Newton's Laws of Motion

Newton's Laws of Motion

Newton's laws of motion are the foundation of classical mechanics, describing the relationship between the motion of an object and the forces acting on it.

Force and Mass

• Force: An interaction that causes an object to accelerate (a push or a pull). It is a vector quantity.
• Mass: A measure of an object's inertia, or resistance to changes in motion. It is a scalar quantity.

Newton's First Law (Law of Inertia)

An object at rest stays at rest, and an object in motion stays in motion with the same speed and in the same direction unless acted upon by an unbalanced force. $\sum \mathbf{F} = 0 \implies \mathbf{a} = 0$

Newton's Second Law

The acceleration of an object is directly proportional to the net force acting on it and inversely proportional to its mass. $\sum \mathbf{F} = m \mathbf{a}$ where $\sum \mathbf{F}$ is the vector sum of all forces.

Engineering Context: In structural engineering, we often deal with static equilibrium where $\mathbf{a} = 0$, so $\sum \mathbf{F} = 0$. This is the basis for analyzing trusses and beams.

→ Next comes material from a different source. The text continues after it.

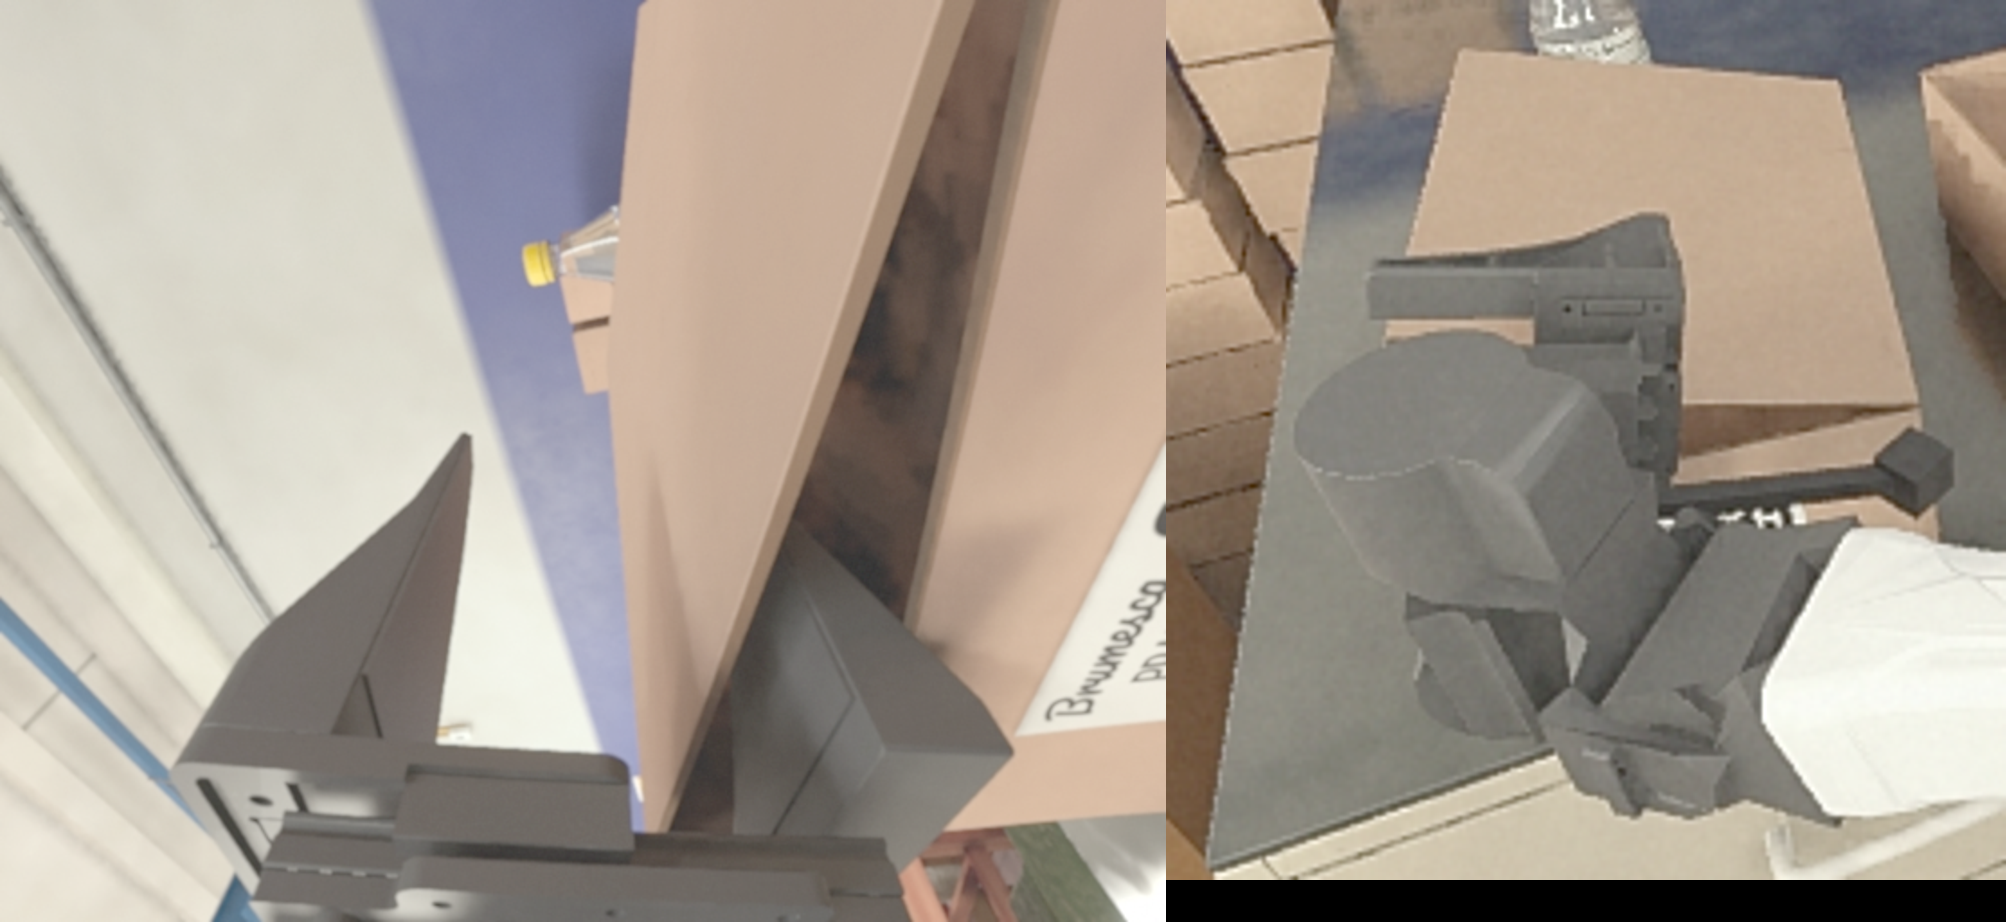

The National Structural Code of the Philippines (NSCP) 2015 defines various load combinations (Dead Loads, Live Loads, Earthquake Loads) that structures must resist to maintain this equilibrium.

Newton's Third Law

For every action, there is an equal and opposite reaction. $\mathbf{F}_{AB} = -\mathbf{F}_{BA}$ This means forces always occur in pairs.

Applications of Newton's Laws

To apply Newton's laws, we typically use Free Body Diagrams (FBD). An FBD shows all the forces acting on a single object.

Common Forces:

• Weight ($W$): The force of gravity. $W = mg$.
• Normal Force ($N$): The contact force exerted by a surface perpendicular to the object.
• Tension ($T$): The pulling force exerted by a string, rope, or cable.
• Friction ($f$): The force resisting relative motion between surfaces.

Friction and Drag

Friction

Friction is a force that opposes motion between two surfaces in contact.

• Static Friction ($f_s$): Prevents motion. $f_s \le \mu_s N$.
• Kinetic Friction ($f_k$): Acts during motion. $f_k = \mu_k N$.

where $\mu_s$ and $\mu_k$ are coefficients of static and kinetic friction, respectively.

Drag

Drag is the resistance force exerted by a fluid (liquid or gas) on an object moving through it. $D = \frac{1}{2} C \rho A v^2$ where:

• $C$ is the drag coefficient.
• $\rho$ is the fluid density.
• $A$ is the cross-sectional area.
• $v$ is the speed.

Drag is crucial in civil engineering for calculating wind loads on buildings and bridges (refer to NSCP 2015, Vol 1, Section 207 for Wind Loads).